Natürlich ist im Elfmeterschießen immer Glück dabei. Gerade wenn es so verläuft wie dieser epische Schlagabtausch vor der italienischen Fankurve in Bordeaux. Doch der Verlauf zeigt eben auch, dass das DFB-Team diesen Sieg gegen Italien auf jeden Fall haben wollte, dass sie den Fluch gegen den Angstgegner endlich vertreiben wollten.

Neben dem ohnehin herausragenden Manuel Neuer übernehmen Spieler wie Joshua Kimmich und Jonas Hector Verantwortung und haben ihre Nerven im Griff. Wenn die eigentlichen Leader wie Thomas Müller, Mesut Özil und Bastian Schweinsteiger Schwächen zeigen, ist die zweite Reihe wie Kimmich, Hector und auch Julian Draxler zur Stelle.

Das beweist, dass diese Weltmeister-Mannschaft das Sieger-Gen in sich aufgenommen hat und weiter trägt. Auch das ist ein Verdienst von Löw und seinem Trainerteam.

Die Kritik von Experten wie Mehmet Scholl an der Umstellung auf eine Dreierkette läuft ins Leere. Ja, Löw hat sich am Gegner orientiert. Aber das ist auch sein Job.

Die Dreierkette wurde in den letzten zwei Jahren immer wieder eingesetzt – unter anderem auch sehr erfolgreich im März gegen Italien. Hätte er das bewährte System beibehalten und wäre gescheitert, wäre ihm Arroganz vorgeworfen worden, nicht auf die Stärken der Italiener einzugehen.

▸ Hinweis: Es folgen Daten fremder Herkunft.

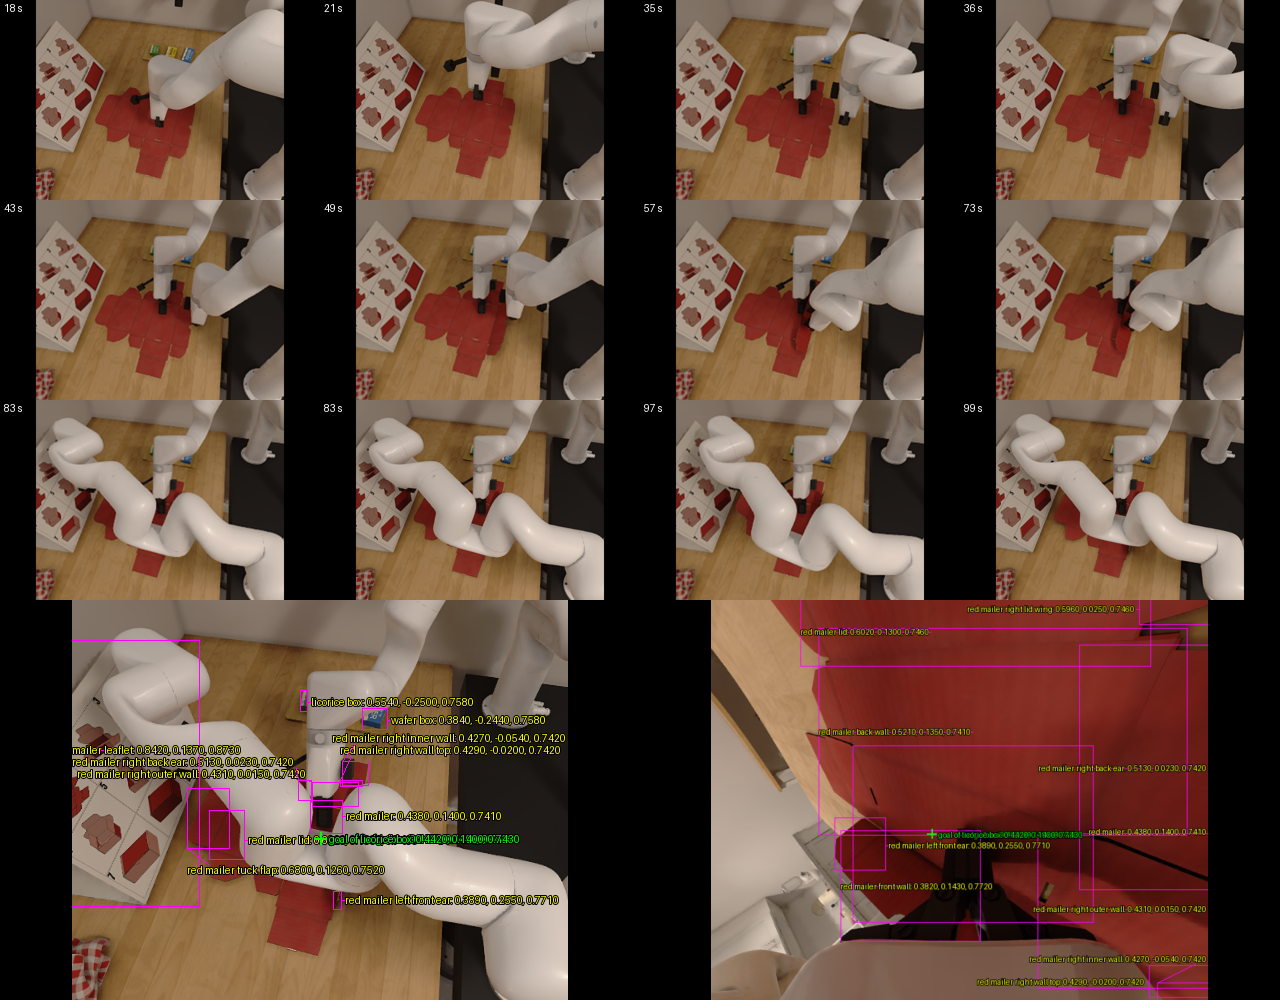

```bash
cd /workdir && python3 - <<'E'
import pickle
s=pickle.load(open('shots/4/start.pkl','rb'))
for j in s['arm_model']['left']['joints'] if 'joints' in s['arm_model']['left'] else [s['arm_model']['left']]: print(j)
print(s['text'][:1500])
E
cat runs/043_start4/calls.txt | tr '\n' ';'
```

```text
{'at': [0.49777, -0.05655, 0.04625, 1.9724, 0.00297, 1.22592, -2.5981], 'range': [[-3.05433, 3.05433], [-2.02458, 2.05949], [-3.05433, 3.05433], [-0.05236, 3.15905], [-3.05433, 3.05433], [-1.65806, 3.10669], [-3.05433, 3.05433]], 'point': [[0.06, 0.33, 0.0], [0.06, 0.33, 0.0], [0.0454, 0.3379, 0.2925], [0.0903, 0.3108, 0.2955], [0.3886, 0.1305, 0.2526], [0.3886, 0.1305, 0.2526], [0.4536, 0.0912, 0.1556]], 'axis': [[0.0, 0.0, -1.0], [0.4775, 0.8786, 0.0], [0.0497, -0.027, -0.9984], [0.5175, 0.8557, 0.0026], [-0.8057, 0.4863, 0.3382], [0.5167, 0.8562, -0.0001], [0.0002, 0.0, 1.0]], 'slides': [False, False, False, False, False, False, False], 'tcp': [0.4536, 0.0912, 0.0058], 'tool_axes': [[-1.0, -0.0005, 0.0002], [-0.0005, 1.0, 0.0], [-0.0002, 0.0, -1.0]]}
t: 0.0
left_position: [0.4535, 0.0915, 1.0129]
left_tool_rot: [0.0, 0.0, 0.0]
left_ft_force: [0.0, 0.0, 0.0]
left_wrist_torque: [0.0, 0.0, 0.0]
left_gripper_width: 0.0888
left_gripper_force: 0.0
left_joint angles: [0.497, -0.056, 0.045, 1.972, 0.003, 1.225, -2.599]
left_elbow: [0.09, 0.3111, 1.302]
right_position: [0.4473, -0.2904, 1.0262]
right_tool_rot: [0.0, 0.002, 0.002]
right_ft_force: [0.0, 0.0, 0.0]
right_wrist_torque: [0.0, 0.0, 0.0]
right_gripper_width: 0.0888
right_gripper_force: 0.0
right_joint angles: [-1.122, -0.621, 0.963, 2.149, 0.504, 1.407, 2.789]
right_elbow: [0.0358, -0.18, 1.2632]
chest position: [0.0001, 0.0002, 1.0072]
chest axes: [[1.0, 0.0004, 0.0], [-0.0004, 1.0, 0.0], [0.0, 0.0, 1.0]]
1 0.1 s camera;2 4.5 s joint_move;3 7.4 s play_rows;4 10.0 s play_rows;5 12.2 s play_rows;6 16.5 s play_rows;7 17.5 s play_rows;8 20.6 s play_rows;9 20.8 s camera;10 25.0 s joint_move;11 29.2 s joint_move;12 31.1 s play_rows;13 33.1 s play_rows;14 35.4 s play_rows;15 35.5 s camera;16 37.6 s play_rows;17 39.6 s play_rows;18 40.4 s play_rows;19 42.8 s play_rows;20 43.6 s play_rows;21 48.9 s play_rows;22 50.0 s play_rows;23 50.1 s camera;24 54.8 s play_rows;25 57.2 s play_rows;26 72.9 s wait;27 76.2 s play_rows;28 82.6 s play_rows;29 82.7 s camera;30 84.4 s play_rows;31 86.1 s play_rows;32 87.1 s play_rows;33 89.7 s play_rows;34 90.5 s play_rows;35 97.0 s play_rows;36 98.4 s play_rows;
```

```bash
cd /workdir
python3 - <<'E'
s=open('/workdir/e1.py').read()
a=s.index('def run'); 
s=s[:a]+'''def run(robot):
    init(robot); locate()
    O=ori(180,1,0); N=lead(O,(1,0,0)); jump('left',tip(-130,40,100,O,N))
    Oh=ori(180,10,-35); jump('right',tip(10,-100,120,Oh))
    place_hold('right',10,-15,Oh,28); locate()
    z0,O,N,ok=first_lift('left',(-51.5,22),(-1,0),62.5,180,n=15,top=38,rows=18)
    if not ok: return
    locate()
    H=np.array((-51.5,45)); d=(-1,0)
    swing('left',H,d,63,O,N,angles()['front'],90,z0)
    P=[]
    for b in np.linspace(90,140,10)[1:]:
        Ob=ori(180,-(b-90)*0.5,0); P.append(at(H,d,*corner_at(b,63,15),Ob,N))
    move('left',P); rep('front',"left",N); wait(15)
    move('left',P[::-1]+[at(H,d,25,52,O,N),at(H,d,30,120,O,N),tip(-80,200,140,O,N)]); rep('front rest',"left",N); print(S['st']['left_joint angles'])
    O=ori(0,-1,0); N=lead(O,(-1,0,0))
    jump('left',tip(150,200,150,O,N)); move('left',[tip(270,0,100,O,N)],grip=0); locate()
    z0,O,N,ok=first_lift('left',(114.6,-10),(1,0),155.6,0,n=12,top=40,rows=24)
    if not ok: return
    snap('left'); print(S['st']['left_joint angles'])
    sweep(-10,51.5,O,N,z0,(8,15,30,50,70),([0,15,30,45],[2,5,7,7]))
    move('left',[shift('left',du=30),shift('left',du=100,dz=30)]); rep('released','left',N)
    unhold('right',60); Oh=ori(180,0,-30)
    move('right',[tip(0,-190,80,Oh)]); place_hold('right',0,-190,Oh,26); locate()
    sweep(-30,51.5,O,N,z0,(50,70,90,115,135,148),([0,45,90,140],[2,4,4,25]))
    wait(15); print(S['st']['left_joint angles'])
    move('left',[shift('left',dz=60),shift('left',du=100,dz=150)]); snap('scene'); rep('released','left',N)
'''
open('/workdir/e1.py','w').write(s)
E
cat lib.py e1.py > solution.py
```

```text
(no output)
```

Natürlich bietet das Drama von Bordeaux auch Ansätze zur Kritik. Die vor allem nach dem Ausgleich einfallslosen Angriffsbemühungen wird auch Löw in der Analyse noch mal ansprechen.

Unter dem Strich bleibt aber, dass er in sechs großen Turnieren mit dem DFB-Team immer das Halbfinale erreicht hat.

Das soll ihm erstmal jemand nachmachen.